Gerslabe

Gerslabe: A Story of Two Smiggs
By Hyram C. Gilmore

ONCE upon ago there was no use in telling it, the lamps had not but the others did. King Homar knew it was too late to wash the frogs; so his wife made dust for lunch. They both knew full well that large green funnels would soon fall from the sky. Without warning the Merbs cheated each other out of their Volkswagens; making it difficult to play records with the toaster. “Give me no wrenches. My birds are smiling!”, said the young snitch. “Run down there and slap that tree so we can twirl our fruit in peace!”

Noodles remembered that there had been strange sounds coming from the click-poonkler not two hours before. It was widely known that click-poonklers were largely to blame for the rash on the kitty; but there had been no ugly yard things lounging around the Taco Bell today. Therefore, of course, the roofing cement became airborne and struck three birds on their way to the movies. No one would warn them that the giant marbles would be the next dessert at the Holiday Inn.
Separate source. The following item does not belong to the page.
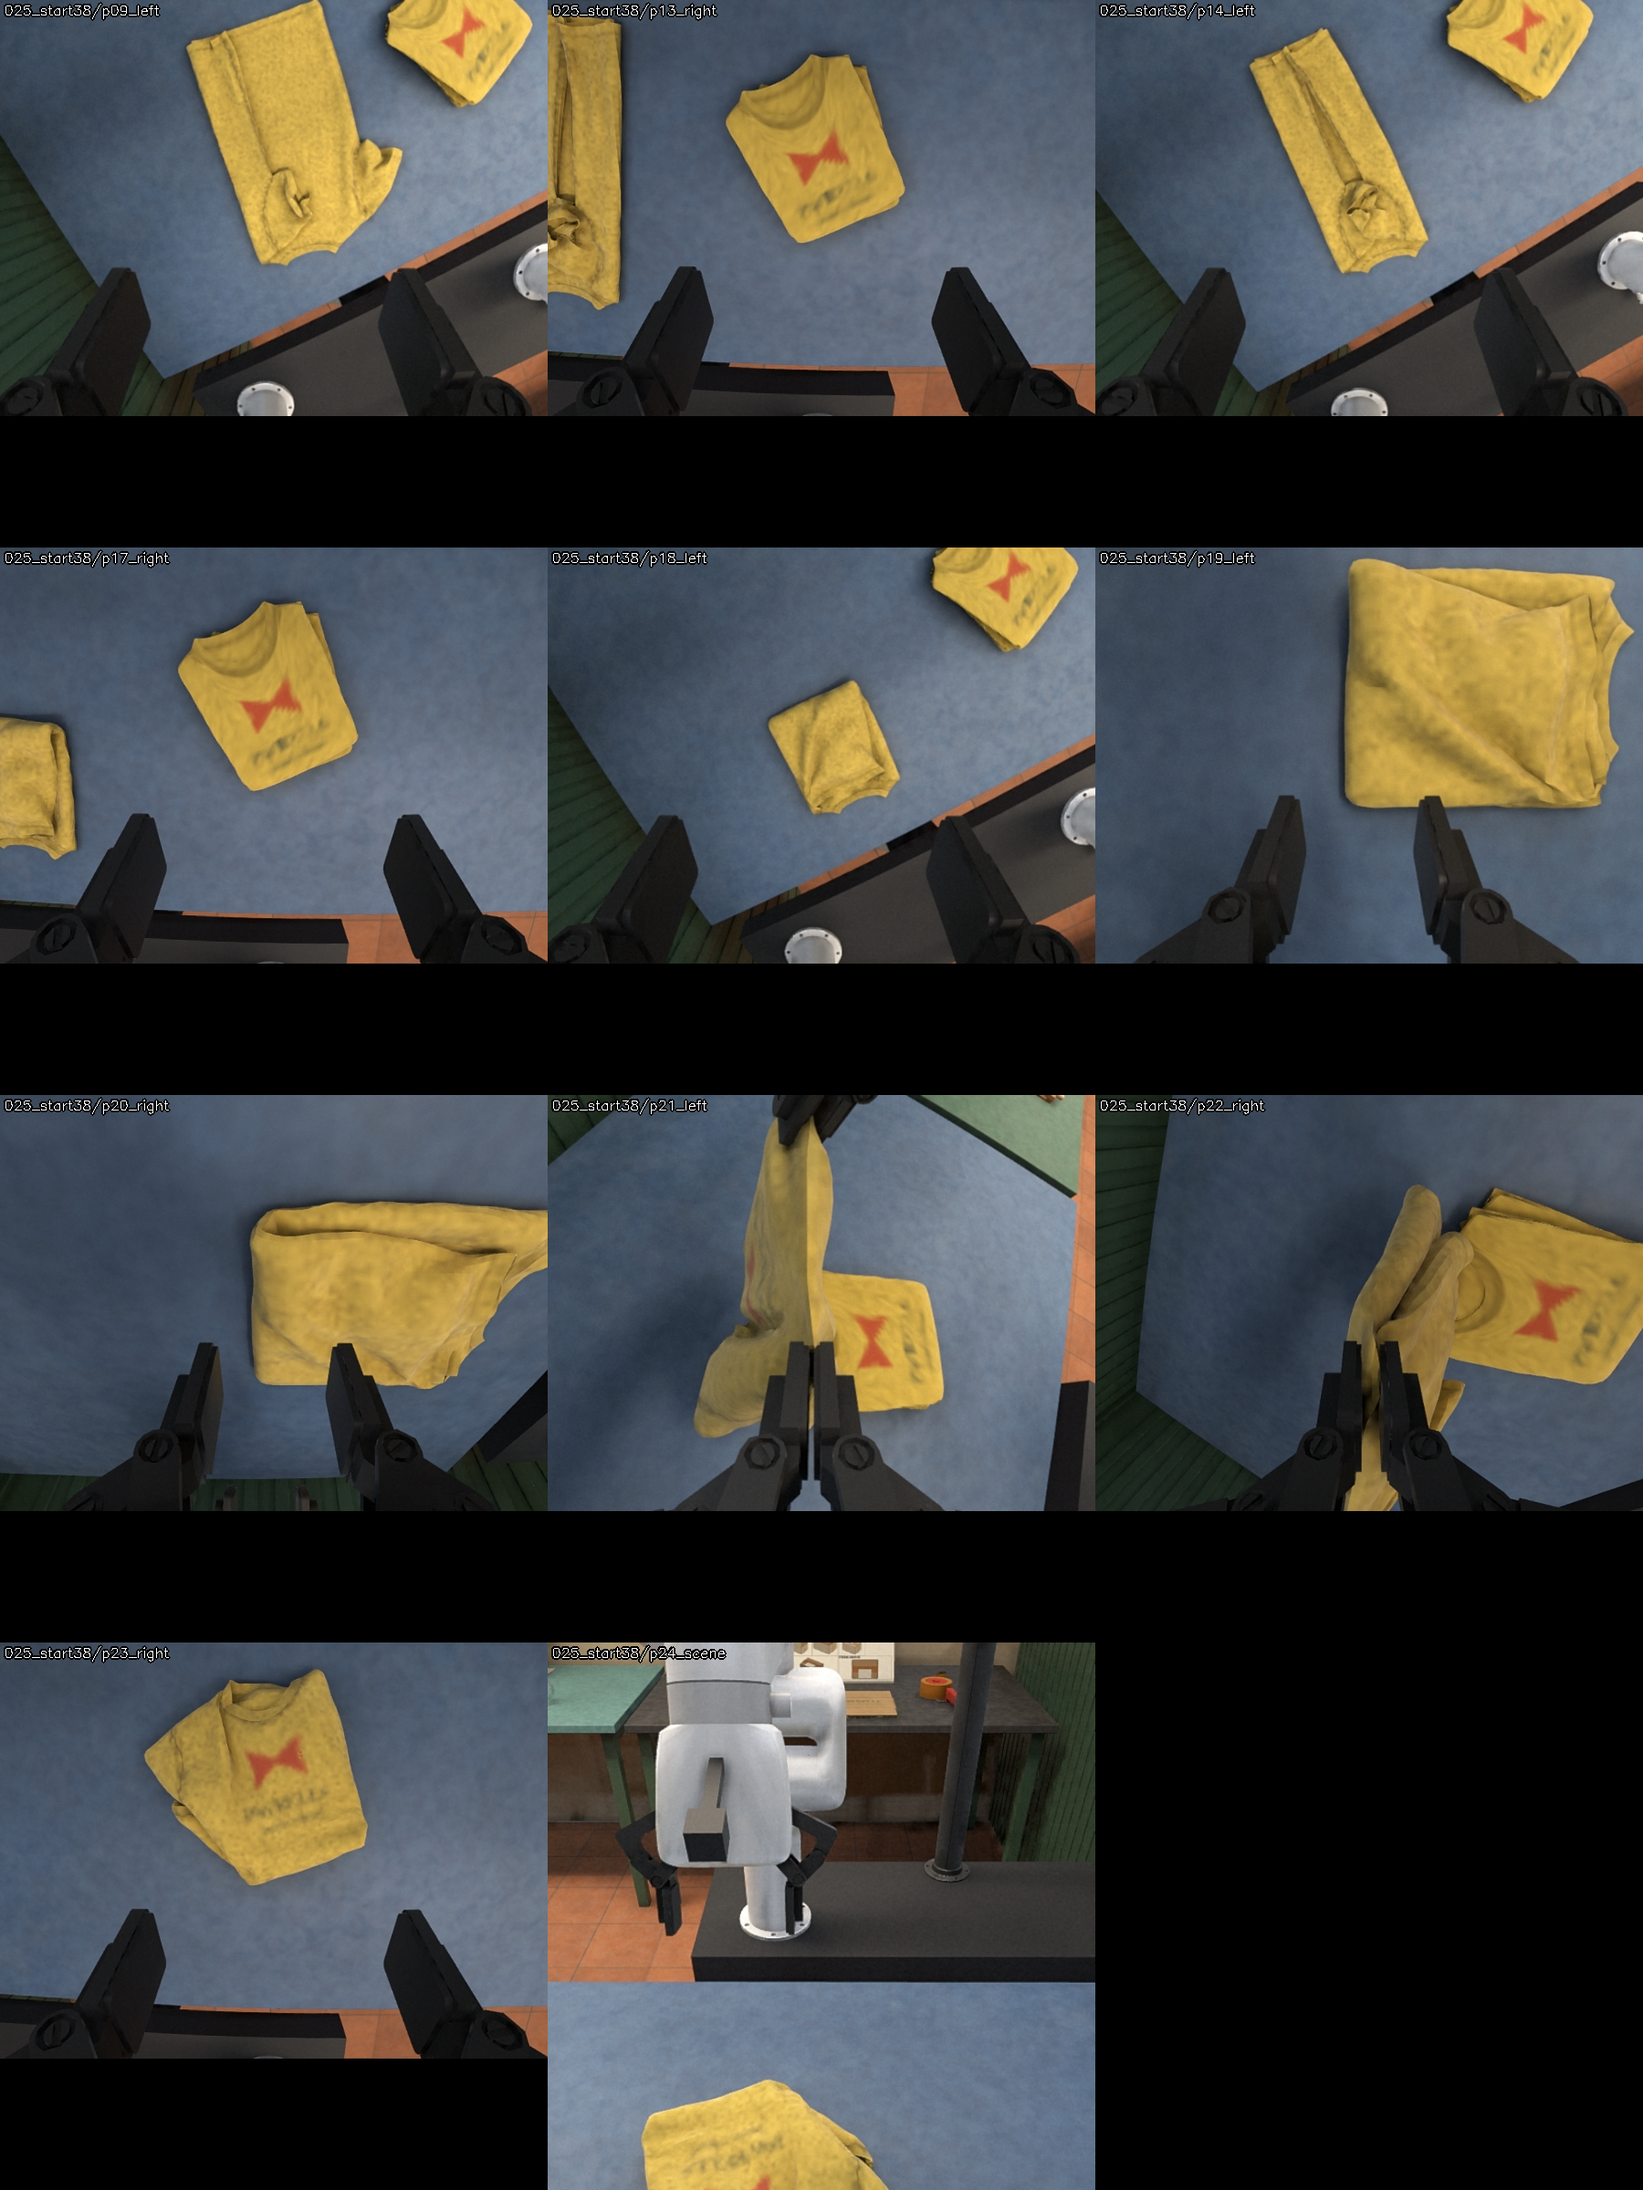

Creeps, jerks, and stupid-heads filled the hall with their singing:

“O give me some meat
That has sat on my seat,
And I’ll show you some meat
I won’t eat.”

This was sung to the tune of “Home on the Range”, while people barfed rubber bands through their noses. I don’t want to visit there anymore. I’ll never use rubber bands again. Don’t ask me to go there, because the dogs change their underwear with the lights on.

When we got home, we discovered that the new tires were now in complete control of the TV. All they wanted to watch was “The Jetsons”; and they peeled out all over the brand new raisins. “O my God, I can’t believe you don’t know the answer to this!”, they hollered. So Poable yelled back, “You jempergleens! Do you mean to tell me that a glandular disorder can actually issue traffic warnings? There’s a big cruncher out here with your names on it; and I’m not eating until that woodchuck quits picking his nose! Take his new pajamas away so he won’t try anything funny!” The woodchuck took great offense to this and tried to drown his sorrows with Twinkies and tomato juice.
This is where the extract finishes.